AI adoption is also becoming a data-control question
Congressional scrutiny of Airbnb's use of Chinese AI models exposed a narrower issue within corporate AI adoption: when companies use outside models, where does customer data go? A Bloomberg graphic quoted the House Select Committee on China and the House Committee on Homeland Security as saying they had “serious concerns about the national security and data-security implications” of Airbnb's approach for American customers and for the integrity of its systems.

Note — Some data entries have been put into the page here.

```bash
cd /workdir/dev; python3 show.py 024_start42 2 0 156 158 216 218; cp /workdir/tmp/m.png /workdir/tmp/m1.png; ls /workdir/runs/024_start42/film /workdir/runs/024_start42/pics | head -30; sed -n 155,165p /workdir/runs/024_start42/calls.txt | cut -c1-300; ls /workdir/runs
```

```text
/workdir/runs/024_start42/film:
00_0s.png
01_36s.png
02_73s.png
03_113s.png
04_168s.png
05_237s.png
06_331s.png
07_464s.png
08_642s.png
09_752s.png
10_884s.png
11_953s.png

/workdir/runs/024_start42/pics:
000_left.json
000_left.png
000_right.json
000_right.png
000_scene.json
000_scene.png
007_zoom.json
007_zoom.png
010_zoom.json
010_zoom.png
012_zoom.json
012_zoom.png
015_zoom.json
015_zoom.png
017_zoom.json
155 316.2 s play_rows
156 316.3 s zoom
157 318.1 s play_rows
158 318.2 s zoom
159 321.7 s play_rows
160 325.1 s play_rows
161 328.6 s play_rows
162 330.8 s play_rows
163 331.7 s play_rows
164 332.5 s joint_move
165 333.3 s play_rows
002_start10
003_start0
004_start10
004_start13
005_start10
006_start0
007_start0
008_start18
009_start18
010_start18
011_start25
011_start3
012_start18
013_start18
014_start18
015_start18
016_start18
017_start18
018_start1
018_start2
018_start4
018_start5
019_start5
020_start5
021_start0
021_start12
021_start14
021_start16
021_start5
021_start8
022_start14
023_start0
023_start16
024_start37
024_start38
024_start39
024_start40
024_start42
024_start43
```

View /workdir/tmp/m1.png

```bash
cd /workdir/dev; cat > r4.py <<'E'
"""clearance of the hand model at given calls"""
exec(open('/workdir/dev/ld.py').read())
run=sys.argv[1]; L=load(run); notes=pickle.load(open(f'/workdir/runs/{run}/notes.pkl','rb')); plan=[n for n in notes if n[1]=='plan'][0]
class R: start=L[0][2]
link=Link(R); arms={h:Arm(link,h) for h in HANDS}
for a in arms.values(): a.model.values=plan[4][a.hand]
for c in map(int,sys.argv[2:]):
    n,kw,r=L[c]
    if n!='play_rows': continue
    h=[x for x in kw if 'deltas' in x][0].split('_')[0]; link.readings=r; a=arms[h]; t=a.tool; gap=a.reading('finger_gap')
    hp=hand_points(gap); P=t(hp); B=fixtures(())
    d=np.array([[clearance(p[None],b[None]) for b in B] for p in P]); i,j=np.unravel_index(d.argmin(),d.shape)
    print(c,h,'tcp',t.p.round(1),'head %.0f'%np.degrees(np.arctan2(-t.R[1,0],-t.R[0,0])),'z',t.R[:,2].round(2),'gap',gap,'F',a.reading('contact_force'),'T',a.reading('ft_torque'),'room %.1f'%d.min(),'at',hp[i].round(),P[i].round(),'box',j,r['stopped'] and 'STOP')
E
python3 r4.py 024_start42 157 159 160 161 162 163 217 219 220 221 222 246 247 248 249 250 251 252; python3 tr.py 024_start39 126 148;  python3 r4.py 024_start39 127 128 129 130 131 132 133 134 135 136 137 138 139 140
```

Brian Chesky said Airbnb is not a customer of the companies in question and is instead using a variety of open-source models. He emphasized that data and privacy are most important to Airbnb and said, “All of our data is vaulted. No company has access to our data, it is vaulted in Airbnb.” Chesky said the congressional committee had contacted Airbnb with questions and that Airbnb was in direct contact and cooperation with the committee.
OpenAI and Anthropic may face the same public-market test
SpaceX may not be the only large technology IPO in view. Shirin Ghaffary said OpenAI could make a confidential IPO filing as soon as Friday or in the coming weeks. That would place it in close competition with Anthropic, which she said is also expected to potentially file in the fall, as well as with SpaceX's already public S-1 process.
The valuations involved are already approaching the scale of the public-market debut being discussed. Ghaffary said OpenAI was last valued at more than $850 billion earlier in the spring, while Anthropic was in talks to raise at a valuation of up to $900 billion, according to Bloomberg reporting cited in the source. If either company goes public months from now, she said, the expectation would likely be for a valuation further north, closer to the trillion-dollar mark.
The rationale for going public is not simply that OpenAI and Anthropic need money in the old IPO sense. Ghaffary noted that these companies can already command massive private financing rounds at unprecedented levels. Public markets, however, offer access to large pools of capital with more ease and frequency, without the repeated private-funding “song and dance.” They also allow everyday investors to participate in the AI boom — or, as she cautioned, the AI bust if the cycle turns.